Оба были саратовские, но разных уездов. Деревня Ипата находилась под белыми, в деревне Никона была Советская власть. По приезде в Саратов Ипат узнал, что попасть домой нельзя, и уговорил Никона пойти добровольцем в Красную Армию. Никон уступил неохотно – бродячая жизнь осточертела ему, он тянулся домой. Но Ипат обладал беспокойным духом убеждения, и Никон, всегда возражая, поддавался его предприимчивости.

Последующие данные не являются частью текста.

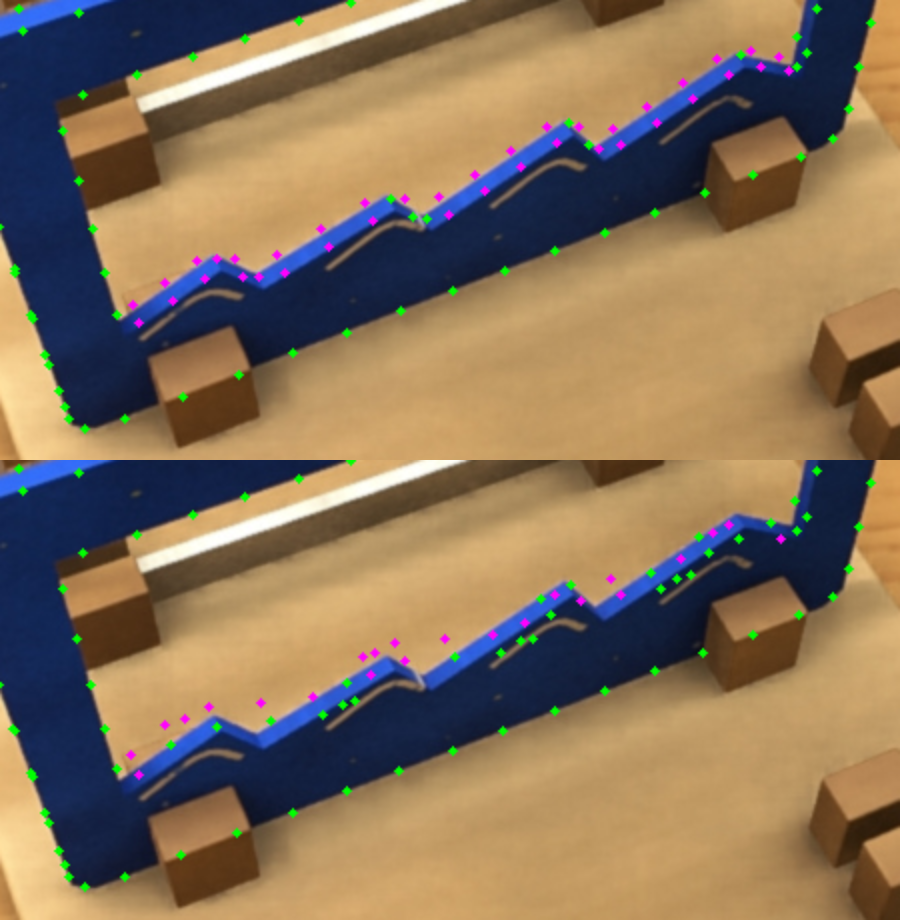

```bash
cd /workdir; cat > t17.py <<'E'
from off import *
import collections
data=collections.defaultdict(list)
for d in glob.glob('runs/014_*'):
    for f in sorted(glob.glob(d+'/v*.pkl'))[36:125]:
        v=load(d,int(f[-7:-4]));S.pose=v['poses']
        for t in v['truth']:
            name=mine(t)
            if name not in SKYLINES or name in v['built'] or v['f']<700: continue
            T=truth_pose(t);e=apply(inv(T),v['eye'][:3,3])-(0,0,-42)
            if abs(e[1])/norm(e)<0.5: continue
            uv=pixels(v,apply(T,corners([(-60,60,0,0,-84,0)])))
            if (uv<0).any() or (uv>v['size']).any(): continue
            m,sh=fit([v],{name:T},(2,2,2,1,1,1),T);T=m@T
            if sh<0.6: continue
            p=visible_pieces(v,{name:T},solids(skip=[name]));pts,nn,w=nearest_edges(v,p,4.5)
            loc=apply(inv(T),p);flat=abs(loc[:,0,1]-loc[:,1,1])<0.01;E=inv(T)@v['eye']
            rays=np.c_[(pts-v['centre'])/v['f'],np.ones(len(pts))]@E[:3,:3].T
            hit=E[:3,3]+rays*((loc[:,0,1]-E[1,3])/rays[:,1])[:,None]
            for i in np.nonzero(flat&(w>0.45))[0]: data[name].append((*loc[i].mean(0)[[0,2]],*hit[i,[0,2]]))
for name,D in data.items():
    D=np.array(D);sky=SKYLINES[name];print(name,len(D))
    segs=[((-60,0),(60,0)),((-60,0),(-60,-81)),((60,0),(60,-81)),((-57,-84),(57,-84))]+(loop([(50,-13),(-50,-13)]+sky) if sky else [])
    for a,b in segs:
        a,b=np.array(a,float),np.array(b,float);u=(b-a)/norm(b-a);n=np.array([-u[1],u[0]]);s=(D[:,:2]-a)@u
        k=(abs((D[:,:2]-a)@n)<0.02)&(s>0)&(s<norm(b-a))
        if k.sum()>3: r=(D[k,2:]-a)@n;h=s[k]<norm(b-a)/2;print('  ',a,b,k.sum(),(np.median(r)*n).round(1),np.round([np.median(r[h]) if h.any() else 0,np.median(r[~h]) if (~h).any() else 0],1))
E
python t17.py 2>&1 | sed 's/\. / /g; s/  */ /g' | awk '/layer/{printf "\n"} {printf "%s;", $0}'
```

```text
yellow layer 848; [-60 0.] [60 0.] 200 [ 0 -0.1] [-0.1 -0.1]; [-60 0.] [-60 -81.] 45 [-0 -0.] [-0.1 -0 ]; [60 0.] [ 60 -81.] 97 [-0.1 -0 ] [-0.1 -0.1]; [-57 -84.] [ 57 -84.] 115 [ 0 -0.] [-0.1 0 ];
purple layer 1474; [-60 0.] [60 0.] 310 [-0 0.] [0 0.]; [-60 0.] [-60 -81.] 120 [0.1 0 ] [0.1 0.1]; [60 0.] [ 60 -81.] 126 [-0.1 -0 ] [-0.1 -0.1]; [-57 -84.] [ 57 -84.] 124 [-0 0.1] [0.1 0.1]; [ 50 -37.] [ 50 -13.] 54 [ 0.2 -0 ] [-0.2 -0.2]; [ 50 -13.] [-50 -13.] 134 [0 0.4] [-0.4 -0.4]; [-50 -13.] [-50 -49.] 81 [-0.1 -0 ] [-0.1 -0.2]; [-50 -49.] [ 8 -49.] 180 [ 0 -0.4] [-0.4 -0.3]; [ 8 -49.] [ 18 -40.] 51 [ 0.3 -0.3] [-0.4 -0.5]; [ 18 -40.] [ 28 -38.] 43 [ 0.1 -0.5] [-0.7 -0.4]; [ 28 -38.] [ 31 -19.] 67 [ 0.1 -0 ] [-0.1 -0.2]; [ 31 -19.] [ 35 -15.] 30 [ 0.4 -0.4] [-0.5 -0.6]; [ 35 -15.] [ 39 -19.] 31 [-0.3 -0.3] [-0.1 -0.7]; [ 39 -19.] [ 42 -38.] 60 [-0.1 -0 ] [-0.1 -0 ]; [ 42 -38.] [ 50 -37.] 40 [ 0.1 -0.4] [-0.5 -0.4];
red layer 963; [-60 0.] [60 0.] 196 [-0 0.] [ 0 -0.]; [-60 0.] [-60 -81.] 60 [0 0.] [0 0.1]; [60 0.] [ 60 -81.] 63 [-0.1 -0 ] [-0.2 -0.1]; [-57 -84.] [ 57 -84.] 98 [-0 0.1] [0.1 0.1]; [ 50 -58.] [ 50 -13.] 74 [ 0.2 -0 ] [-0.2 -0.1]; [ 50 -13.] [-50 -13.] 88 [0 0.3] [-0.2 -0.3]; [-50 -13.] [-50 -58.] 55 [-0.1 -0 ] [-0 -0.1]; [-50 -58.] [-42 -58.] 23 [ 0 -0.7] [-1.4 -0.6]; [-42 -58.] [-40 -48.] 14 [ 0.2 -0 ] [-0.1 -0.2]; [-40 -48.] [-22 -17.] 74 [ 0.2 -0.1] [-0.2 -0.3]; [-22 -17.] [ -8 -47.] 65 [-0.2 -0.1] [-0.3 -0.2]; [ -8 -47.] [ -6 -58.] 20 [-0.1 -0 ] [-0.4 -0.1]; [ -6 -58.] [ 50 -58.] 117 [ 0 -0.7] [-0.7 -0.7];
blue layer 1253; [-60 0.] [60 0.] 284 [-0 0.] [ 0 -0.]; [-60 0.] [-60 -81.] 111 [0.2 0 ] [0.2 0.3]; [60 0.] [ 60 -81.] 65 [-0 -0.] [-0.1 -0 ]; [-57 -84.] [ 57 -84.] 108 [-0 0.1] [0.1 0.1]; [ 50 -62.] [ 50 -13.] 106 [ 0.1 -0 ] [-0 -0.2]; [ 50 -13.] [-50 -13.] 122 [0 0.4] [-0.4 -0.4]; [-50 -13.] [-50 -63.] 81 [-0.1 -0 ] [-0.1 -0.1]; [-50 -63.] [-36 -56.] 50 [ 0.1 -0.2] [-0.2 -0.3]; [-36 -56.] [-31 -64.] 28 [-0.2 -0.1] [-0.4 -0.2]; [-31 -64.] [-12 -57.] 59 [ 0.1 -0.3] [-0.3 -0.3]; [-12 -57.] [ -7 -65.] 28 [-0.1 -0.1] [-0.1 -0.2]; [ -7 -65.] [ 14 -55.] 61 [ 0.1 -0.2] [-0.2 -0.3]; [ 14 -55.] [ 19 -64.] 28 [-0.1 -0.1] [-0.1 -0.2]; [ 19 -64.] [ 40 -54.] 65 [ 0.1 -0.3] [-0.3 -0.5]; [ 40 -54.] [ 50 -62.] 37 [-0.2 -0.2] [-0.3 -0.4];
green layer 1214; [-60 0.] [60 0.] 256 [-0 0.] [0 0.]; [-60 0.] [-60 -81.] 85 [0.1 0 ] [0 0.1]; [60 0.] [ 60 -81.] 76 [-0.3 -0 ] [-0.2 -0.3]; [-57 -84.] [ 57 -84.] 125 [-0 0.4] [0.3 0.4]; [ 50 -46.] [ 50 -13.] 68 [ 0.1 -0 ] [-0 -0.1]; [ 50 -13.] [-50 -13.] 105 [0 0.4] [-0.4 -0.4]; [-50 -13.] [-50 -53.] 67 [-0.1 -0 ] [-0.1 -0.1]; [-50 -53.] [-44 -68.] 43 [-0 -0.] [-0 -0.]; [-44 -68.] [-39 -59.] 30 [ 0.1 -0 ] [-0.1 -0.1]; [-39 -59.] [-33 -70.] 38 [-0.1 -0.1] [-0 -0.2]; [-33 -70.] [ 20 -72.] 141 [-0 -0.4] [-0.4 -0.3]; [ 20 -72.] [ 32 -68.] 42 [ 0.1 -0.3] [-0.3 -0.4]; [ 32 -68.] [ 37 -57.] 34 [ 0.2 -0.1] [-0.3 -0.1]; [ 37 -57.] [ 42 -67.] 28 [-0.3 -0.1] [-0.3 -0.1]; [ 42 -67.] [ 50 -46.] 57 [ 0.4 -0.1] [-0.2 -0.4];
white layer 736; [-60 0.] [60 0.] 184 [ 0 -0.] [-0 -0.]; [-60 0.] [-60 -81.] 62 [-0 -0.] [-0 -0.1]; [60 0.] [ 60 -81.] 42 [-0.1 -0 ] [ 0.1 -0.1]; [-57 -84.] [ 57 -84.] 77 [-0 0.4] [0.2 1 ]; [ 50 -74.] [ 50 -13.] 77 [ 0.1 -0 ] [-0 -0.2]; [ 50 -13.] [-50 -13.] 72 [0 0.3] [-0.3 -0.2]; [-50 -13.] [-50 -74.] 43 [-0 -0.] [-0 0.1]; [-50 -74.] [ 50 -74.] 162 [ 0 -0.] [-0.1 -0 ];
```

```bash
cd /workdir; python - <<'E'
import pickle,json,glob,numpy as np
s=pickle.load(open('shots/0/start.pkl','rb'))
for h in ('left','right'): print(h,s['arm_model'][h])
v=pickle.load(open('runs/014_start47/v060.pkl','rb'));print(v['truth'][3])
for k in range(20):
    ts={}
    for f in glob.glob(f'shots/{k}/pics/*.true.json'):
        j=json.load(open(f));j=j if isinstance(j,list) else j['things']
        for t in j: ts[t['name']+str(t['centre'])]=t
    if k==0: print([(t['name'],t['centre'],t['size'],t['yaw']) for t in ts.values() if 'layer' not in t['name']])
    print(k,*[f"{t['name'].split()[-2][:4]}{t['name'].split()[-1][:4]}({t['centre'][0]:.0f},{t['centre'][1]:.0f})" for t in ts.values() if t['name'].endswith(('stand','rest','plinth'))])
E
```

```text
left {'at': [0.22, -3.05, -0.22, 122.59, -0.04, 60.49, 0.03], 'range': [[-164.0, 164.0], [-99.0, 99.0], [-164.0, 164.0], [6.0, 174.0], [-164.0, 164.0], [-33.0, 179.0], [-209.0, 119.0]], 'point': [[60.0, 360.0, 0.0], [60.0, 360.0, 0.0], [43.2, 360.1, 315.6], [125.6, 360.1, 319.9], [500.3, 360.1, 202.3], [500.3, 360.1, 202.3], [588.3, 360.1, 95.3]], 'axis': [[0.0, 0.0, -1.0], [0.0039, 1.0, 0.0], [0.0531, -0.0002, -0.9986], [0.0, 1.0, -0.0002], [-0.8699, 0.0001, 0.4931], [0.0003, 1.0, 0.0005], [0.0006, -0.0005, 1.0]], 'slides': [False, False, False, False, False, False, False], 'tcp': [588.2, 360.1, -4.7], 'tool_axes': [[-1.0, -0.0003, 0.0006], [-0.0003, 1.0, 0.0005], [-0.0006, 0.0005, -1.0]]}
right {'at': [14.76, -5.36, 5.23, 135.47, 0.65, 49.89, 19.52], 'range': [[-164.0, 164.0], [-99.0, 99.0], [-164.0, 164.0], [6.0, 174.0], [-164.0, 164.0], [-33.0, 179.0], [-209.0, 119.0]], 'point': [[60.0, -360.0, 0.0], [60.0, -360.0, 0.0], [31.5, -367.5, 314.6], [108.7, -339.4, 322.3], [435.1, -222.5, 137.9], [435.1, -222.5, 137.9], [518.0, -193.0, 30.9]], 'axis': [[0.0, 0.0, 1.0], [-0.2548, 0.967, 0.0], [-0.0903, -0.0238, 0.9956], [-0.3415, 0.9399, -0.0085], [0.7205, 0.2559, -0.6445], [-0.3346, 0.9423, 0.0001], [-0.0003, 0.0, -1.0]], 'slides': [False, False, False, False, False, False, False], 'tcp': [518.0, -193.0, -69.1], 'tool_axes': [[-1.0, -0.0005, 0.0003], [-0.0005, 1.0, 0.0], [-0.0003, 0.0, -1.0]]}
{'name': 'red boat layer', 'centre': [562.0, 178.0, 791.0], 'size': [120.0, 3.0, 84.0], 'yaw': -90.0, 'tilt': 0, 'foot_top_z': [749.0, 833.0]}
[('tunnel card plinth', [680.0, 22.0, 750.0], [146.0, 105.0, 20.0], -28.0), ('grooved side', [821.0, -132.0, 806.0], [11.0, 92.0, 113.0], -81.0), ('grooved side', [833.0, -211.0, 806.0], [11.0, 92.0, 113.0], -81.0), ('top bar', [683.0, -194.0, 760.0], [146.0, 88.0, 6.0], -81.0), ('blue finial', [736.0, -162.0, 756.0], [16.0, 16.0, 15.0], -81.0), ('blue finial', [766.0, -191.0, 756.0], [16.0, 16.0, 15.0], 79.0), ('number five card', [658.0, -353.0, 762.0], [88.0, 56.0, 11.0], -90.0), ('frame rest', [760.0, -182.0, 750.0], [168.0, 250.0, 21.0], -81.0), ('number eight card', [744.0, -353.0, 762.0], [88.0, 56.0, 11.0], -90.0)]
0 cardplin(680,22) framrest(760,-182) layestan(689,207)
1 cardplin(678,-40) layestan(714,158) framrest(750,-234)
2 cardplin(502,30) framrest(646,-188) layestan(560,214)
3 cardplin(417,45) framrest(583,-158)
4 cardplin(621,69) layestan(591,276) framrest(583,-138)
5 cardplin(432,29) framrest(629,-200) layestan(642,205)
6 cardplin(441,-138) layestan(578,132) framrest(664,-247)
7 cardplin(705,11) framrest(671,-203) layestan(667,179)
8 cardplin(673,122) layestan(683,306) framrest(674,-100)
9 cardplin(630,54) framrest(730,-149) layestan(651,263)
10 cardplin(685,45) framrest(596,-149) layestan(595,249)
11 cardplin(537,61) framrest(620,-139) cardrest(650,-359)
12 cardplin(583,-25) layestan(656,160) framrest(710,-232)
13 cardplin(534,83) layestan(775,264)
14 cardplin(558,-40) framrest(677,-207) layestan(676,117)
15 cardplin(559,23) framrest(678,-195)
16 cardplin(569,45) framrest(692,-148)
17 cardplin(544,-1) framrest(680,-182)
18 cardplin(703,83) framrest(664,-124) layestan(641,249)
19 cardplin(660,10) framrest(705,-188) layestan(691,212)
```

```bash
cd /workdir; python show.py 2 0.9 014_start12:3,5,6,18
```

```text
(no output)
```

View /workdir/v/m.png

На марше, возвращаясь не раз к рассказу об Ипате и Никоне и наблюдая их, Кирилл напомнил Дибичу когда-то изумившее толстовское разделение солдат на типы. Они отнесли Никона к типу покорных, а Ипата к типу начальствующих. Но к старым чертам русских солдат и в Никоне и в Ипате с очевидностью прибавились новые. Никон был расчётливым мечтателем и покорялся обстоятельствам, чтобы вернее уберечь свою мечту и выйти к ней, при случае, наверняка. Ипат был типом начальствующего с явными особенностями времени – типом начальствующего революционного солдата, именно красногвардейцем, взявшим за воинский образец бойцов-рабочих. Пройдя Карпаты, отступив до Орши, приняв участие в изгнании немцев из Украины и в преследовании мятежных чехословаков, он относился к войне с притязанием понимать её до самого корня и немного сердито, как к препятствию, которое, хочешь не хочешь, надо взять.
Глядя сквозь листву на картёжную дуэль, Кирилл припомнил рассказ Дибича о первой встрече с Ипатом во Ртищеве и попутный разговор о Пастухове.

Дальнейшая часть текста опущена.